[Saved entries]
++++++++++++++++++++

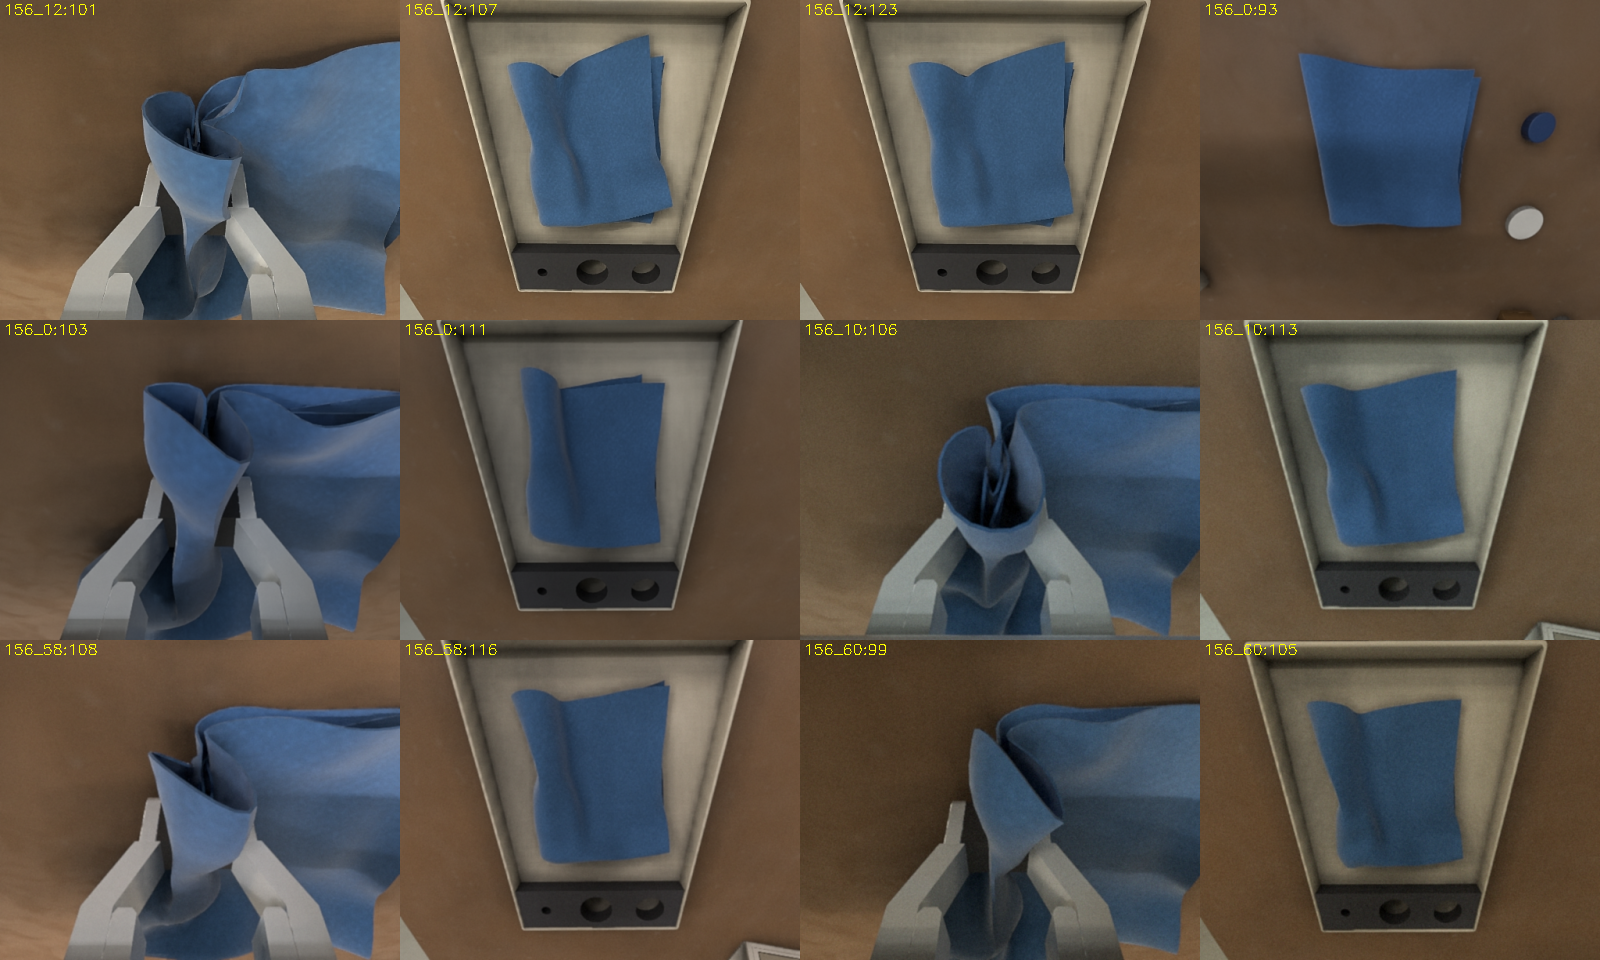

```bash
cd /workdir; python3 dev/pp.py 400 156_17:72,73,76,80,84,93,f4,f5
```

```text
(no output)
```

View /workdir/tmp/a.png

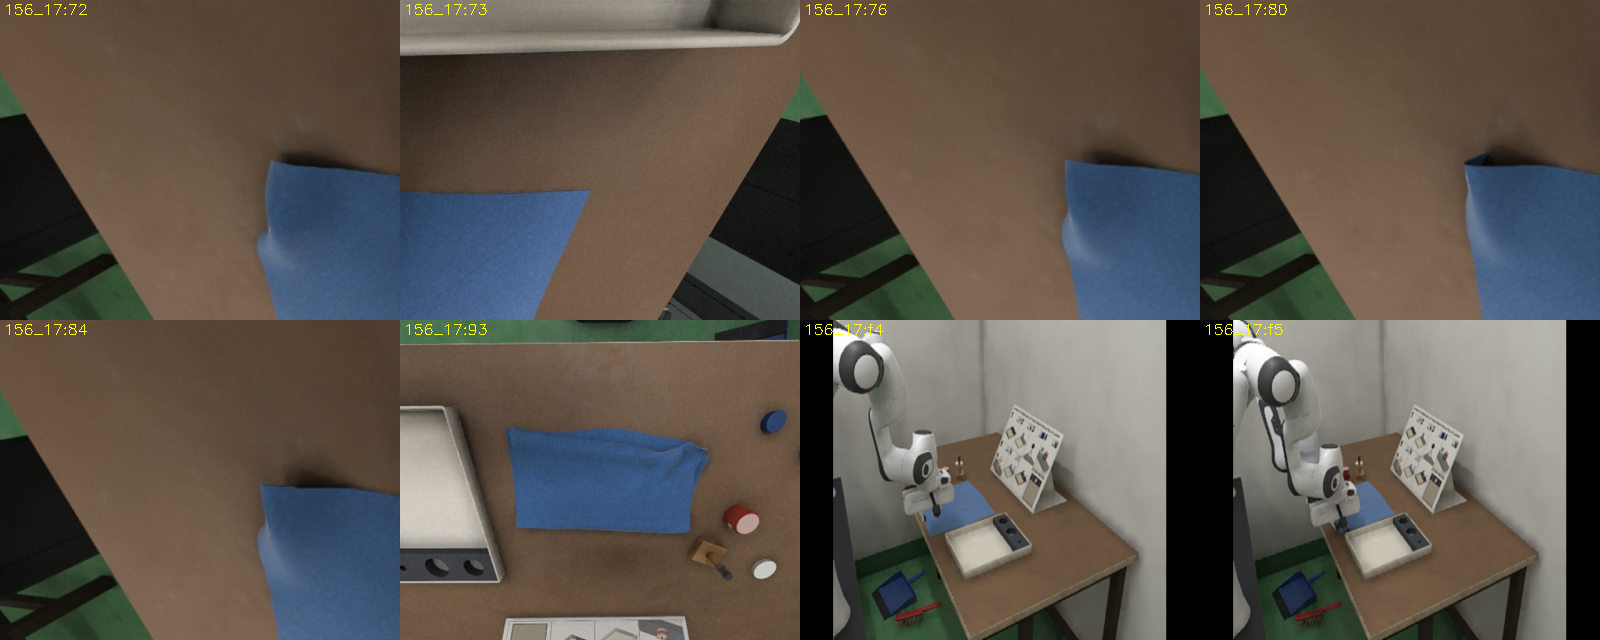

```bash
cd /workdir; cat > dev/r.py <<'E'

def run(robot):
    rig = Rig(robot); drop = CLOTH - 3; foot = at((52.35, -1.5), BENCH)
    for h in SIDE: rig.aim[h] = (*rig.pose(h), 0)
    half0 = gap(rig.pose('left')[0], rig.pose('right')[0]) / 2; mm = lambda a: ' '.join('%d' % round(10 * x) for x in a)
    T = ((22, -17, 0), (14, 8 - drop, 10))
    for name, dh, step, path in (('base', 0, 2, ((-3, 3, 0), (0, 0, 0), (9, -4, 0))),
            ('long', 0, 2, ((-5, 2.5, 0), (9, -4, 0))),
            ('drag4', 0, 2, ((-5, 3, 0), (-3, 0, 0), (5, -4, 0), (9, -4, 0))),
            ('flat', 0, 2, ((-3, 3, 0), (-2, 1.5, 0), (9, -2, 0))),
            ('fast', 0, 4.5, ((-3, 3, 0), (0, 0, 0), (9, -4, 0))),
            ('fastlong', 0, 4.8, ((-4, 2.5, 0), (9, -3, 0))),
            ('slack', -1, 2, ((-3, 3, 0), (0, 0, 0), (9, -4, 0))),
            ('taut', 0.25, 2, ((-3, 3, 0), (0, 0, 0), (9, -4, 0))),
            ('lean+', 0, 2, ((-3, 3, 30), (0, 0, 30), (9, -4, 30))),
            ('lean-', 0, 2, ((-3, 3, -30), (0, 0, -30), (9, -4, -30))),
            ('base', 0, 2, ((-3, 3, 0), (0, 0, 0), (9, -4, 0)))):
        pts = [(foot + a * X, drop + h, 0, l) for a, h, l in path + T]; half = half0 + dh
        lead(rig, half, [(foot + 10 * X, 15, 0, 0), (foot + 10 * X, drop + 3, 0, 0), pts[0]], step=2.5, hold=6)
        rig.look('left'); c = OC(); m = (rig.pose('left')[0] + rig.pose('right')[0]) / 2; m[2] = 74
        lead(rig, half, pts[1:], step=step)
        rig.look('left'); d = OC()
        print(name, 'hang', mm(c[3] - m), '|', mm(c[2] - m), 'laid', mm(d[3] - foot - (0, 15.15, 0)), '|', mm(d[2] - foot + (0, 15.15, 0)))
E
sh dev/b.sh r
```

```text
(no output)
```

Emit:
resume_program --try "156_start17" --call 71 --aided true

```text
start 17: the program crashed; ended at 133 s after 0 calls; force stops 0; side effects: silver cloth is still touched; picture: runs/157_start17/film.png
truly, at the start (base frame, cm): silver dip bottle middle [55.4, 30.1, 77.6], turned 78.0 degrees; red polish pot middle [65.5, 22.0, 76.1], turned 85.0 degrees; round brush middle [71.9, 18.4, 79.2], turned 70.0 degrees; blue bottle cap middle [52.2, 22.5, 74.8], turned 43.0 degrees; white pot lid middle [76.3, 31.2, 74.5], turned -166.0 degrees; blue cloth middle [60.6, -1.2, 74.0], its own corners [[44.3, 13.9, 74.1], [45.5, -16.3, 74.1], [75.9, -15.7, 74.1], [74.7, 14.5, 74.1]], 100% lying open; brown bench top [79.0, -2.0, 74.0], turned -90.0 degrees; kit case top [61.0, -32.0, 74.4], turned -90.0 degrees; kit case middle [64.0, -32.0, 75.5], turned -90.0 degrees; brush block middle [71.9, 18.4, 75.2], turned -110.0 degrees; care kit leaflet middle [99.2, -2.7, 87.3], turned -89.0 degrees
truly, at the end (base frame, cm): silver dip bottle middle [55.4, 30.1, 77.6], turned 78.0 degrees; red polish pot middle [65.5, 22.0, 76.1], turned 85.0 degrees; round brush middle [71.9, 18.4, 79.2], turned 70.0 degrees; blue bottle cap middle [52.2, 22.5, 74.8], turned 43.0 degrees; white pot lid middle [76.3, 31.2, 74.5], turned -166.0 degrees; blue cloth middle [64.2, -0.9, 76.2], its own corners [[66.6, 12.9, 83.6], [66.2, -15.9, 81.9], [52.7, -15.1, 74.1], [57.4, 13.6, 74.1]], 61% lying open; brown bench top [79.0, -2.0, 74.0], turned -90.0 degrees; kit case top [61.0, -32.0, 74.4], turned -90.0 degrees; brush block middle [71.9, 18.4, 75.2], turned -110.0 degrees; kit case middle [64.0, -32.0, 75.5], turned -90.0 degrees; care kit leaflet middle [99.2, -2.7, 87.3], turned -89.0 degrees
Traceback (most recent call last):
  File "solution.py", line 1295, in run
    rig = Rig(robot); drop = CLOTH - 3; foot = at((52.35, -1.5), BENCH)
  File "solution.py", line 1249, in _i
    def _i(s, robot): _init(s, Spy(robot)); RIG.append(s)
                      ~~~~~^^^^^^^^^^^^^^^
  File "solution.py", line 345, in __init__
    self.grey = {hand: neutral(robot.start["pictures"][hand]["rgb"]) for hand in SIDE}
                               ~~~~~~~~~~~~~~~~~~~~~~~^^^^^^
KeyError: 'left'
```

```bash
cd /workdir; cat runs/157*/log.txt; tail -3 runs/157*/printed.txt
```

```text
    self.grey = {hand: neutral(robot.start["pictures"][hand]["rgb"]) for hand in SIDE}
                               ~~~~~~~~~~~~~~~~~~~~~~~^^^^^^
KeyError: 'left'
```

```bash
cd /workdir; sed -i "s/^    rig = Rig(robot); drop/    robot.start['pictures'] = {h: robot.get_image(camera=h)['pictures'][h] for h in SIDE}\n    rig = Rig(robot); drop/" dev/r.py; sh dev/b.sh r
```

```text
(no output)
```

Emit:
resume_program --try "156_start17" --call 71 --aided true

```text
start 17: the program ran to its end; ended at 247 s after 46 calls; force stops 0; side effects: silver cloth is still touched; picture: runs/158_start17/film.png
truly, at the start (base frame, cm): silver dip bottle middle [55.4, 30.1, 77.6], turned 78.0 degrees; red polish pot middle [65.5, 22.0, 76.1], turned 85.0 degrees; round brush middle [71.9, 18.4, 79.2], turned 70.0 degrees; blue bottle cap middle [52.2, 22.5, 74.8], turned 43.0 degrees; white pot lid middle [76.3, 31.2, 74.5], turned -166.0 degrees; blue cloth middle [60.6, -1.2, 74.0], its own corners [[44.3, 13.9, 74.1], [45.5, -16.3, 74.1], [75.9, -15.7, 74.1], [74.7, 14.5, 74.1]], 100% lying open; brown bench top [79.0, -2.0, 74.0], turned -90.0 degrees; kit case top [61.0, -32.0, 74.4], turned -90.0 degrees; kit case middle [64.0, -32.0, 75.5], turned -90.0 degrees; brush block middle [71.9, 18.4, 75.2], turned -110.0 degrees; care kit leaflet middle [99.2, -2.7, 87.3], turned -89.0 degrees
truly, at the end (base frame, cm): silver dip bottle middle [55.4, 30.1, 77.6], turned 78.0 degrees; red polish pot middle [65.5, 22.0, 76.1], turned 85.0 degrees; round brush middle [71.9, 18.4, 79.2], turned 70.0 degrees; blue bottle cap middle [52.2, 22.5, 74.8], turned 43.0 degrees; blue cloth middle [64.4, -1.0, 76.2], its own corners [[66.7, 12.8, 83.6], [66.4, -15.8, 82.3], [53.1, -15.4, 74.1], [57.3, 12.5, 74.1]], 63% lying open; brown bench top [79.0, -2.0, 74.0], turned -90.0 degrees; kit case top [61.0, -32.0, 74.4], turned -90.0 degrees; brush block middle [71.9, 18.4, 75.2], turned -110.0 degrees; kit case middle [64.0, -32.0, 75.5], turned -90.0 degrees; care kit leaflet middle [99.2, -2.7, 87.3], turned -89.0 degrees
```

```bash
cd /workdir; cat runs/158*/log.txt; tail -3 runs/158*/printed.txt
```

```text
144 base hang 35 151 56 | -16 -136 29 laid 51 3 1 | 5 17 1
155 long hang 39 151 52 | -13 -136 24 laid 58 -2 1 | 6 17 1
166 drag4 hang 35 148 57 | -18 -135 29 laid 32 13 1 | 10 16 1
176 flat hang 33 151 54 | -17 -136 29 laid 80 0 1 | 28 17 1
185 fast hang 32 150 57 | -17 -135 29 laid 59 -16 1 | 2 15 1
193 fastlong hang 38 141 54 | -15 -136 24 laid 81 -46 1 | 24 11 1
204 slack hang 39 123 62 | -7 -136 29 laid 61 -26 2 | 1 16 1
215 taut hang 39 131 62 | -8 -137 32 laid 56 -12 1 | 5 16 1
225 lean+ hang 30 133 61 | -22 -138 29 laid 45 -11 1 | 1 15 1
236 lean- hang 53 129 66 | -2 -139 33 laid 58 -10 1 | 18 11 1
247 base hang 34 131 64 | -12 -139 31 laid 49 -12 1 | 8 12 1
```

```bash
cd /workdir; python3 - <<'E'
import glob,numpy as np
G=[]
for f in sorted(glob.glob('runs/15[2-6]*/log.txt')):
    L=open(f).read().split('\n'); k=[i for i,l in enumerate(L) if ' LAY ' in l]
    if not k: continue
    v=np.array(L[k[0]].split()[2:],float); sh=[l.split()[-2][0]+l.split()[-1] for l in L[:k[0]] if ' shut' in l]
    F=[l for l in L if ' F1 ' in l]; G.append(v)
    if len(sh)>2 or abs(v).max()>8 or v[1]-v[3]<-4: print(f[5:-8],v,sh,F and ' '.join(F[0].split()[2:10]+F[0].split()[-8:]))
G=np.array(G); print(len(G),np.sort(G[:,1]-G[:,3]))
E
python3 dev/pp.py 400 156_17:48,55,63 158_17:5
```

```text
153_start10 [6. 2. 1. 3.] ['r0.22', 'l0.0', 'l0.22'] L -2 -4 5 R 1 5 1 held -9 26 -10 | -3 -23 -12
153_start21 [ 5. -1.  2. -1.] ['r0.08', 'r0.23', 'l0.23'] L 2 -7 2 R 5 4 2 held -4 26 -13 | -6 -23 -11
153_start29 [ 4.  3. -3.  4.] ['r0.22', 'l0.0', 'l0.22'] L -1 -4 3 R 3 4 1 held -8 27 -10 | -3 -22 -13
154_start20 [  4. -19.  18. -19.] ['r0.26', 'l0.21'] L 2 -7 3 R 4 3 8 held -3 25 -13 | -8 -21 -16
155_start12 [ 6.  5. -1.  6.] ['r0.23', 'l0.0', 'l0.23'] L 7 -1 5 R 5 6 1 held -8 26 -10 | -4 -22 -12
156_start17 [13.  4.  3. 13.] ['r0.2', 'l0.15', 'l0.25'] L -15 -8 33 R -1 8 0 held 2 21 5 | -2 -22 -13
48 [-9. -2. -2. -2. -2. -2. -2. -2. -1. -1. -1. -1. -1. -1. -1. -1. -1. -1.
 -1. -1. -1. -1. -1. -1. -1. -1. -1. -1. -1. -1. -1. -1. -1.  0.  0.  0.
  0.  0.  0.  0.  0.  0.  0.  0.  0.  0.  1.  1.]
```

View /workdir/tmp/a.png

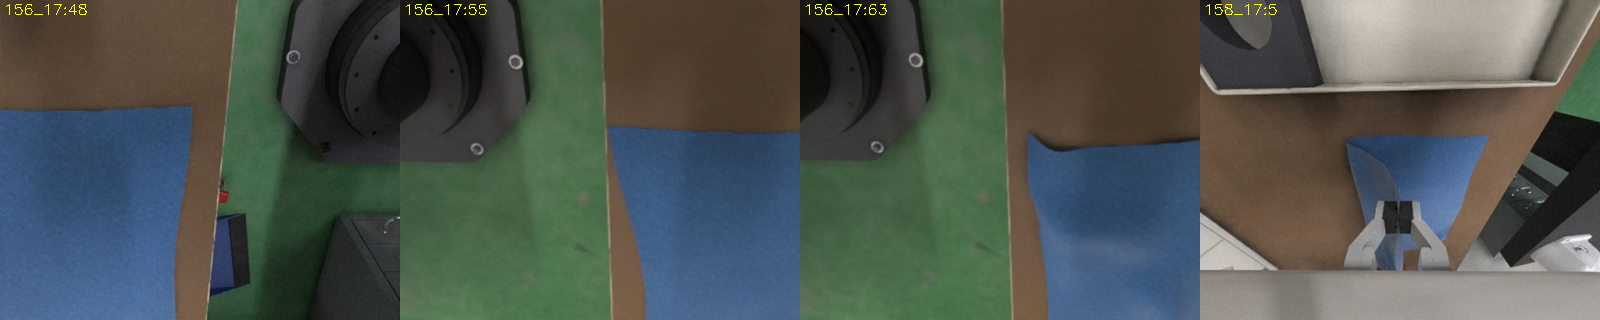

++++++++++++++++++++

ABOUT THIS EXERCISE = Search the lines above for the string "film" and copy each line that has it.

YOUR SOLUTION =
start 17: the program crashed; ended at 133 s after 0 calls; force stops 0; side effects: silver cloth is still touched; picture: runs/157_start17/film.png
start 17: the program ran to its end; ended at 247 s after 46 calls; force stops 0; side effects: silver cloth is still touched; picture: runs/158_start17/film.png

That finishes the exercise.